Frankenstein

19:40 pm on 1 September 2021

Benedict Cumberbatch plays a monster made of reanimated body parts in the National Theatre at Home production of Frankenstein.

Listen to Dan Slevin's review

Dan Slevin: With all this enforced domestic time on our hands we have an opportunity to try something a bit different.

Launched without fanfare last year, the UK's Royal National Theatre have put a rolling selection of their famous NT Live televised theatre productions online for all to see.

Originally meant for live screening in cinemas - simultaneous with the actual performance from the South Bank in London and with additional replay screenings - it was always imagined that these productions would never be available at home. The rights issues and the extra cost of paying the performers always seemed insurmountable, not to mention the fact that having so much great theatre available at your fingertips might actually cannibalise the market for the real thing.

But then Covid came along and theatres around the world had to close. Companies like the National were forced to pivot to something different in order to survive the crisis.

We've watched a couple of productions in the last few weeks and will continue to dip in as new shows are added: the multi-award-winning 2017 production of Tony Kushner's Angels in America which starred Andrew Garfield and Nathan Lane was the first, a show which also transferred to Broadway in 2018.

And last week we watched Benedict Cumberbatch and Jonny Lee Miller in Nick Dear's adaptation of Mary Shelley's Frankenstein. I could have sworn it was only five years since that production screened in cinemas so imagine my surprise to discover that it is the tenth anniversary this year.

The conceit of this production - at least one conceit of many - is that Cumberbatch and Miller both performed the lead roles of Frankenstein the scientist and Frankenstein's Monster the monster, swapping at alternate performances. We watched the Cumberbatch as Monster version, but both are available and there's an opportunity there for educators as well as theatre professionals to compare and contrast the two approaches.

If you haven't seen subsidised British theatre in its pomp, you will be amazed at the production values on display in this show. The giant Olivier Theatre has a size and scale that in New Zealand we normally devote to public car parking buildings.

What I can only describe as a corkscrew revolving stage with huge set elements rising up from the floor as the stage spins; and all the elements feature on stage - earth, fire, water. The design by Mark Tildesley and costumes by Sattirat Anne Larlarb have a steampunk aesthetic which was in vogue at the time but looks slightly out of date now.

The plot hews pretty closely to Mary Shelley's novel. Victor Frankenstein, obsessed with the electrochemical properties of life, constructs a creature from scavenged body parts and manages to awaken it. Horrified by what he has made, Frankenstein abandons the creature who is forced to learn the ways of men while at the same time being scorned and despised by them.

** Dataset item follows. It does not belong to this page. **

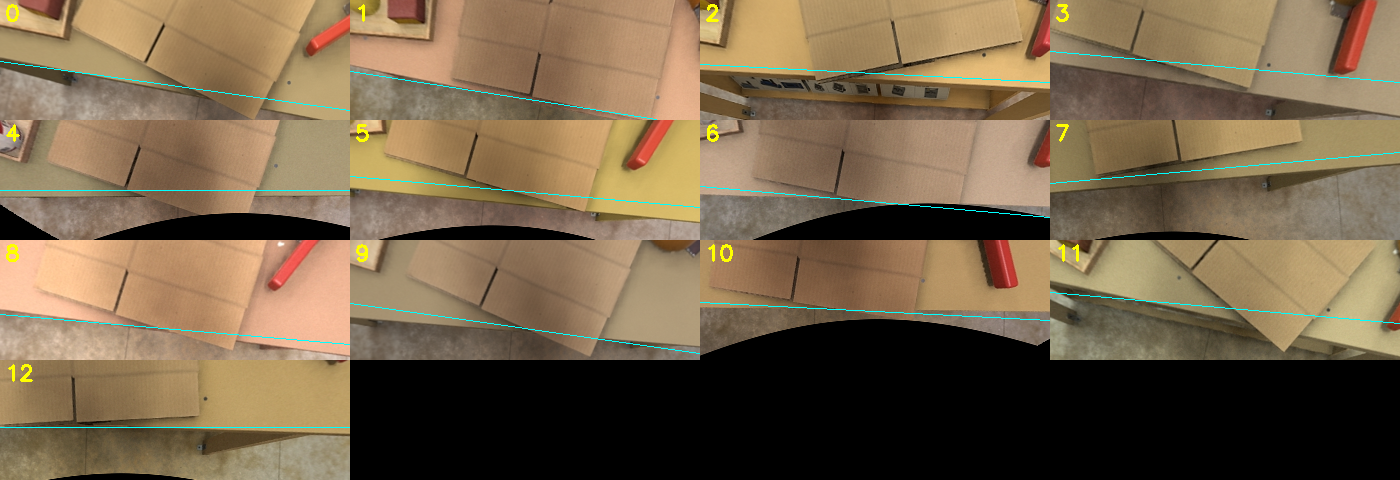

But he is a quick learner and after a year living with a blind philosopher in the Swiss mountains - a sojourn that does not end well - the Creature determines to go to Geneva and reckon with his creator, and bargain for a companion. This also does not go well.

This production is directed by Danny Boyle, who at the time, was on top of the world after his Best Directing Oscar for Slumdog Millionaire and was about to start work on arguably the greatest theatrical event that London would ever see - the opening ceremony for the 2012 Olympics.

I've always found it hard to warm to Benedict Cumberbatch, to suspend my disbelief, and this production is no different. He's a head actor, I think, I've always felt like I can see the wheels turning in his noggin, but this performance demands a loose-limbed physicality that I'm not sure he fully relaxes into. Heavily made up with the suture scars all over his body, he shows the physical and cognitive development of the creature well enough but I sensed the decision making at every turn.

Miller as Victor Frankenstein is excellent though - despite the character being one-note dislikeable - but the most conventionally natural performance is from Naomie Harris as his doomed fiancée, Elizabeth. That wasn't a spoiler by the way, it's Frankenstein, they're all doomed.

Frankenstein doesn't have a classification or rating on the NT Live site but suffice to say that the content is aimed at older viewers. A monthly subscription costs $18.95 so it's up there in terms of cost but there's nothing like it anywhere else. Also, currently available to watch at NTAtHome.com are productions of classics like All My Sons, A Midsummer Night's Dream, Three Sisters so there's plenty for the theatre mad members of your family to enjoy.